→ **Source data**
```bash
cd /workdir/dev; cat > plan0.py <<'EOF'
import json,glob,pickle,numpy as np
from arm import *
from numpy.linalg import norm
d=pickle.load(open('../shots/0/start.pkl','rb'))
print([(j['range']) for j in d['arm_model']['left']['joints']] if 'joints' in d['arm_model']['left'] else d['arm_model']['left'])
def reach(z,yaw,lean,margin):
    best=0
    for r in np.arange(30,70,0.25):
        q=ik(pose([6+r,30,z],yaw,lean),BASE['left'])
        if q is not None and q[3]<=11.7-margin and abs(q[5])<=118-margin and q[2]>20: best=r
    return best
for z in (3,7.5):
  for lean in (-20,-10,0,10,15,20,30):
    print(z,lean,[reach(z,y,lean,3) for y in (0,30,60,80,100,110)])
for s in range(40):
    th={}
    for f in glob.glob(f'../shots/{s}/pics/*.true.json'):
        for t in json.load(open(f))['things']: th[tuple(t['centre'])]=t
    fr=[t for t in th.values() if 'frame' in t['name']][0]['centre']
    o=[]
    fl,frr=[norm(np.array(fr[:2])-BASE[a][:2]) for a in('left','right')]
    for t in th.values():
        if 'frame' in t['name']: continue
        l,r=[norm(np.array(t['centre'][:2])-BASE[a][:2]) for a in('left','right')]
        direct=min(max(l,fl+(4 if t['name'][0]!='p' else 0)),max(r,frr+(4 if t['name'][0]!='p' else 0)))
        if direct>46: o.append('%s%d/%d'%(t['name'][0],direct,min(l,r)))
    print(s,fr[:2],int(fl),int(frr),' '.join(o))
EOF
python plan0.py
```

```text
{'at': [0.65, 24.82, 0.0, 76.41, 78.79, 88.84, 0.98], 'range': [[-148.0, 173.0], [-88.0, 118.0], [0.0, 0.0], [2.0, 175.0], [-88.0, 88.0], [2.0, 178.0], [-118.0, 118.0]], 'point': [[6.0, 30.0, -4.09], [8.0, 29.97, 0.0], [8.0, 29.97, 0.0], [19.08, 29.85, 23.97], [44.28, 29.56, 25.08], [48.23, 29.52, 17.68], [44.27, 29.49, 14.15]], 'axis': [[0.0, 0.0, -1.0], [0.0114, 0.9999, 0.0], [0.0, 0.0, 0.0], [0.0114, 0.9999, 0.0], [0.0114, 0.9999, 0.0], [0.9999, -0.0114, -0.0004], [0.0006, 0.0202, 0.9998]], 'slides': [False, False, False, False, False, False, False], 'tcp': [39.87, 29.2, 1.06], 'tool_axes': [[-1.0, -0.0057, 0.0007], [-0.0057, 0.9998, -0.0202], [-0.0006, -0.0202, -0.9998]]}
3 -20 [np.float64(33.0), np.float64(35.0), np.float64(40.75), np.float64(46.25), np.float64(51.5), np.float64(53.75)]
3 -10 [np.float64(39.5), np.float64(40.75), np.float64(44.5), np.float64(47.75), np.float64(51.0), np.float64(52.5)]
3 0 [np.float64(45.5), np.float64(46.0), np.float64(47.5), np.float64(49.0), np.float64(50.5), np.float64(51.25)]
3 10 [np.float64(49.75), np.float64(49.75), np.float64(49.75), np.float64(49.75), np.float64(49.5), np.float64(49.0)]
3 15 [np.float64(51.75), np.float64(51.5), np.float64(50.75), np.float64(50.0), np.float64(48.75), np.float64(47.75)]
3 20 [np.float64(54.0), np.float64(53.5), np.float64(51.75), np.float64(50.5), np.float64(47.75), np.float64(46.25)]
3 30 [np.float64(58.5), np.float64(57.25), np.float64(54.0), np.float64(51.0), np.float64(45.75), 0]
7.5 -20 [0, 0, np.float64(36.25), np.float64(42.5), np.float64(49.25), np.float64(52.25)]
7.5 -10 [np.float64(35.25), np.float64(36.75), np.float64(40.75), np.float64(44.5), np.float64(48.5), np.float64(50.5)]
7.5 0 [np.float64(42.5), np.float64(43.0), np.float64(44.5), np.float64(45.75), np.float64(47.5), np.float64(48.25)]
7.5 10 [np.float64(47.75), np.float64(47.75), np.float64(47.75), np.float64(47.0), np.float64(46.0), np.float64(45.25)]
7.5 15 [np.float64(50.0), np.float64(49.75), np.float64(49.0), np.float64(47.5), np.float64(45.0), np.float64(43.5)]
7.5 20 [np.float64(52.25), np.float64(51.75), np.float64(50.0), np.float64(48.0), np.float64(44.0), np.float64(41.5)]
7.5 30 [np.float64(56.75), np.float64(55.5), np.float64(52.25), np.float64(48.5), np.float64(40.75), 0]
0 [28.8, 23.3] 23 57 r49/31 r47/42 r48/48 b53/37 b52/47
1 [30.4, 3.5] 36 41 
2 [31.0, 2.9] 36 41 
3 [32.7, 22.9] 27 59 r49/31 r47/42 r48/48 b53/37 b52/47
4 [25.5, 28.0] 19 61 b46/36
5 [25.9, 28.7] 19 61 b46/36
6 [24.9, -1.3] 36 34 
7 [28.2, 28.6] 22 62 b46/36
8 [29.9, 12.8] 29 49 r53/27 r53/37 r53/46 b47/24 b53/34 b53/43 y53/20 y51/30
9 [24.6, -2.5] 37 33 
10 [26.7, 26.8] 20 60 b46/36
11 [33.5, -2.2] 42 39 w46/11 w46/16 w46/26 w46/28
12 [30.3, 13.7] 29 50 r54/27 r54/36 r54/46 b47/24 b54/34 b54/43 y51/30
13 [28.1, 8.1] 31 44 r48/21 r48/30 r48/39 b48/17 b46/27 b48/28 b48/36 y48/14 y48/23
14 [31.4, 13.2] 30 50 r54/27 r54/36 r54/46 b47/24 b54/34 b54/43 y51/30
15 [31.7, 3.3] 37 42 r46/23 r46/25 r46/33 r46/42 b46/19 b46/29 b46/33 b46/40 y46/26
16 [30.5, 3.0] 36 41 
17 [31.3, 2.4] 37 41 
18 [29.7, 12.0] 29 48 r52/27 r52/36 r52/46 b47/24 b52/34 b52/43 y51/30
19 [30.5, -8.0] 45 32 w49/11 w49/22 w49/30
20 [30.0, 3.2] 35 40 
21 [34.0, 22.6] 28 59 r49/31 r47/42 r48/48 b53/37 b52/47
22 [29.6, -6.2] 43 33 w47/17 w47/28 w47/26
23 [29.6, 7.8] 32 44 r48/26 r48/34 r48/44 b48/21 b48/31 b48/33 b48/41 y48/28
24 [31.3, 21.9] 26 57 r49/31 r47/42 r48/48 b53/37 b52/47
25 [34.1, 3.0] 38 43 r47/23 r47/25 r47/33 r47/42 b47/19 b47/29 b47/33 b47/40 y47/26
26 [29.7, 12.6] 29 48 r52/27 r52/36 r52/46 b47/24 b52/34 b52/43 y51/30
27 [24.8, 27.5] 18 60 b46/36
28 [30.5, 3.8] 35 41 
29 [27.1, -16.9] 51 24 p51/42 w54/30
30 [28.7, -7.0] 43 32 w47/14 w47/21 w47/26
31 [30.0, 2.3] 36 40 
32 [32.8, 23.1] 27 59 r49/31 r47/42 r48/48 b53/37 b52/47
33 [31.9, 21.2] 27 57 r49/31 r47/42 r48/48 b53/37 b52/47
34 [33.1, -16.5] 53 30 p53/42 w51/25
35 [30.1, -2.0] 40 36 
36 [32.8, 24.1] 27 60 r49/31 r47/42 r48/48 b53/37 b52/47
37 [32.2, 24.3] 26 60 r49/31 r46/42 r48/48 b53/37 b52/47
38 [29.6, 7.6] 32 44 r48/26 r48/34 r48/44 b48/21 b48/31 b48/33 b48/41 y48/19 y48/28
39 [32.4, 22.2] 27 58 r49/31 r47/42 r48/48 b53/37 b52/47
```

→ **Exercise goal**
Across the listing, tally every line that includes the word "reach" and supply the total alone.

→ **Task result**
2